Cutting corners may be tempting because you obviously want your pup as soon as possible, but in the long run, going with a great breeder is the right call. Here’s a guide to working with a responsible breeder so that you can navigate the process and find the perfect new furry friend.
The first step in your puppy ownership journey is identifying which breed is right for you. There are many of factors involved, so it might take a lot of consideration, but once you’ve chosen a breed that you think is the best fit for your family, it’s time to find one or more responsible breeders who specialize in those breeds.
Here at Good Dog, we’ve made it our mission to connect you with responsible breeders, and to that end, we offer plenty of information about each of our partner breeders. You can explore a breeder’s photos, peruse their policies, and get to know both how they care for their dogs and whether they seem like good matches for you — after all, you’re going to be working closely with your breeder, so it’s important that you have a strong relationship. What you don’t have to worry about is whether the breeders you find on Good Dog are responsible and good to their animals. Each one has been screened for quality so you can focus your search on the specifics that matter most to you.
Just a heads up before we go even further. A lot of people only look for nearby breeders, but that’s often limiting, and these days, far less of a necessity. Many breeders are open to working with potential puppy owners from across the country. There are now all kinds of options for transporting a dog to its new home, from road trips to flight nannies. Don’t let distance get in the way of connecting with the right breeder — finding the right dog is just too important! And if the process of finding that right breeder is a bit daunting, you can always contact an expert a Good Dog; we’ll be happy to talk you through the process.

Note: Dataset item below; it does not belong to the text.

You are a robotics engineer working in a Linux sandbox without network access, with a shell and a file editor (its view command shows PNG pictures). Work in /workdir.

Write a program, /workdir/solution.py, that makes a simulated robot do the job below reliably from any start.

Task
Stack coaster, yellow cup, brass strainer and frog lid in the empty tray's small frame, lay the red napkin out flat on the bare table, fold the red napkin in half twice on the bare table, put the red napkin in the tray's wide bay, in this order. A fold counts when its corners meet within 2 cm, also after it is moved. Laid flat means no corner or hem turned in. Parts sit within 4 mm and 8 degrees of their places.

Don’t be shy — breeders love working with potential puppy owners about their dogs! A big part of a breeder’s job is to evaluate people to ensure that they’ll be great matches for their puppies, so a responsible breeder generally begins the process with a brief application. They look for information about whether you have kids at home, where you live and what kind of space you have, the amount of time you’ll be able to devote to caring for a dog, and whether you have experience or are a newcomer to their breed.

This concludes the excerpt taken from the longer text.